ラングが米国で起きた二重殺人事件で起訴されたにもかかわらず、彼の弁護士ドミトロ・モルフンは、彼が戦場に戻ってきたとポリティコに語っている。
2022年の夏、彼はソーシャルメディア上で「ウクライナ軍の軍服を着て、対戦車兵器を振り回している」姿を目撃されている。
ポール・グレイも受け皿効果の顕著な例である。イラク戦争の退役軍人でパープルハート勲章を受章した彼は、親ウクライナの過激派に参加する前は、米国で有名なファシスト活動家だった。
それにもかかわらず、グレイはFox Newsなど多くのメディアに出演し、英雄的な兵士として描かれ、ネオナチの見解が表面化することはなかった。
報道によると、米国税関国境警備局や諜報機関など国内のセキュリティサービスがまとめた文書によると、多くの米国人過激派がウクライナに渡航していることが判明している。
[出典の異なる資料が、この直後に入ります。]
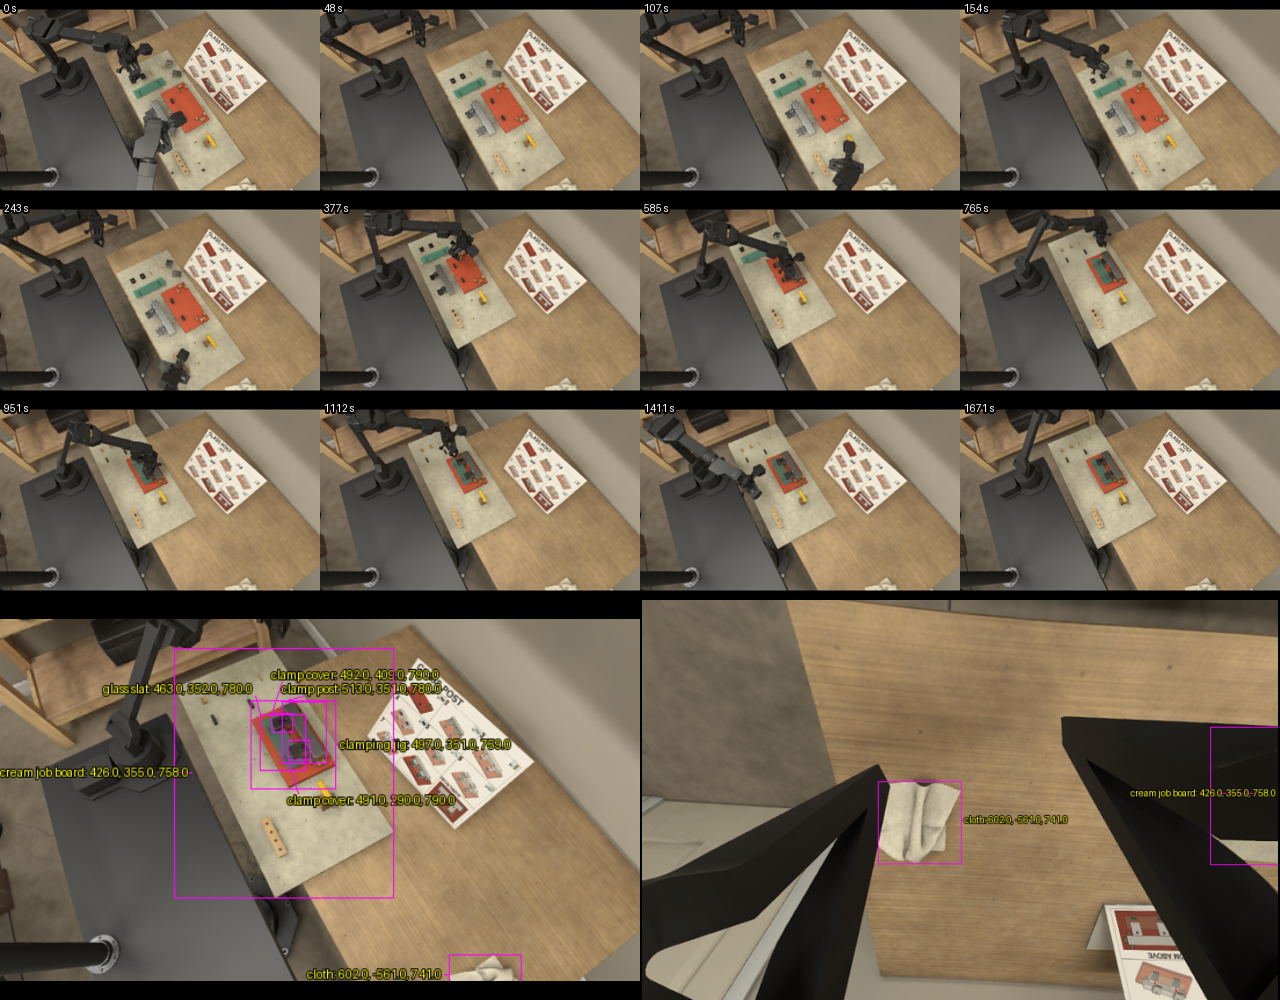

これらの事件の証拠は、法執行機関によって行われた過激派本人へのインタビューが記録されていることである。
興味深いのは、文書に記載された質問の1つに、
「外国人戦闘員がウクライナでどのような訓練を受けていて、米国に拠点を置く民兵や白人民族主義グループに拡散する可能性があるのか❓」
というものがあったことだ。
2022年7月、ユーロポールは、
「ウクライナにおける銃器や爆発物の拡散は、確立された密輸ルートやオンラインプラットフォームを通じてEUに密輸される銃器や軍需品の増加につながる恐れがある。
紛争が終結するとこの脅威はさらに高くなるかもしれない。」
と警告した。
つまり、ウクライナはネオナチのメッカになりつつあるだけでなく、欧米にとっても脅威となるのだ。
英国の議会情報・安全保障委員会の報告書によると、「右翼テロ関連」の目的で海外渡航した英国人は、「さらに過激化」し、暴力思想を共有する人たちとの「つながりを深めて」いる。
同時に、報告書は、これらの人々が帰国後に監視するための「プロセスが現在存在しない」ことを示している。